The number of ransomware-related news headlines continues to spike, and for good reason.
Ransomware is globally pervasive, capable of quickly and efficiently infecting unsuspecting targets, has a relatively low cost of entry for criminals, and is often impossible to recover from. Often, victims generally have little choice other than to just pay the ransom demand and hope for the best.
Similar to many other types of infections, an end user is lured into unintentionally installing malware onto their computer, in this case, the malware is a ransomware program. Malicious email content, such as infected attachments or clickable links to infected URLs, are two common methods of triggering a ransomware installation.

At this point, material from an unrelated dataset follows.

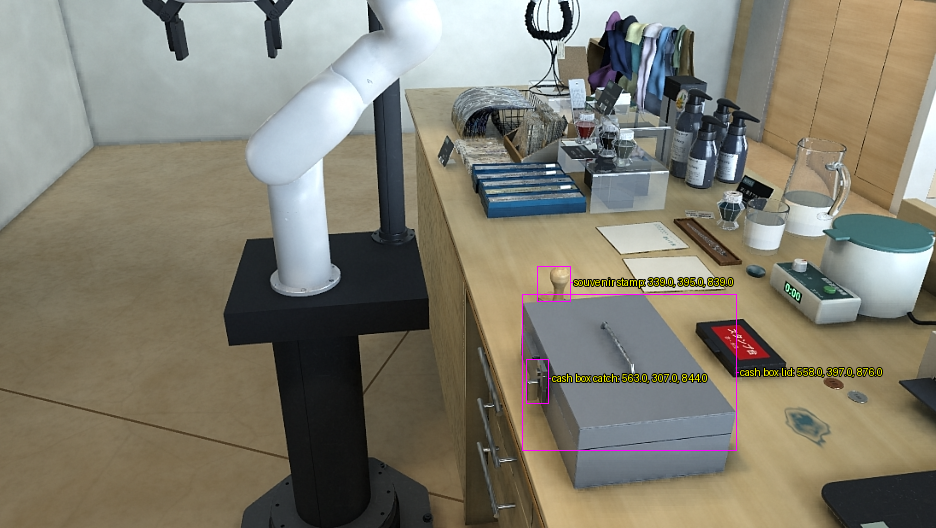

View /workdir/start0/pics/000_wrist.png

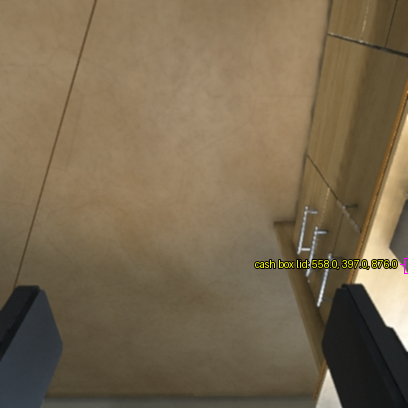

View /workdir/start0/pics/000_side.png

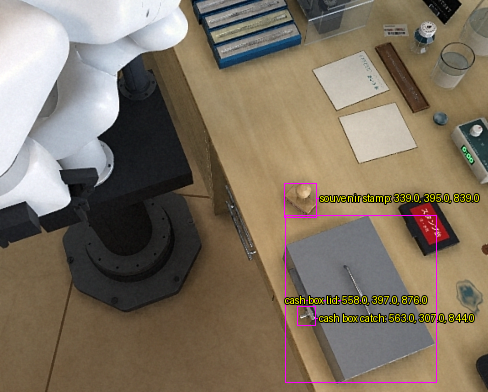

Unintentional surfing to a compromised website can also trigger a ransomware infection. Once the user triggers a ransomware program download, the malware acts quickly by installing itself on the target computer, and contacting a repository where encryption keys reside. These keys are used to methodically encrypt (or scramble into an unusable and unreadable format) valuable files on the compromised machine, essentially locking users from access to those files.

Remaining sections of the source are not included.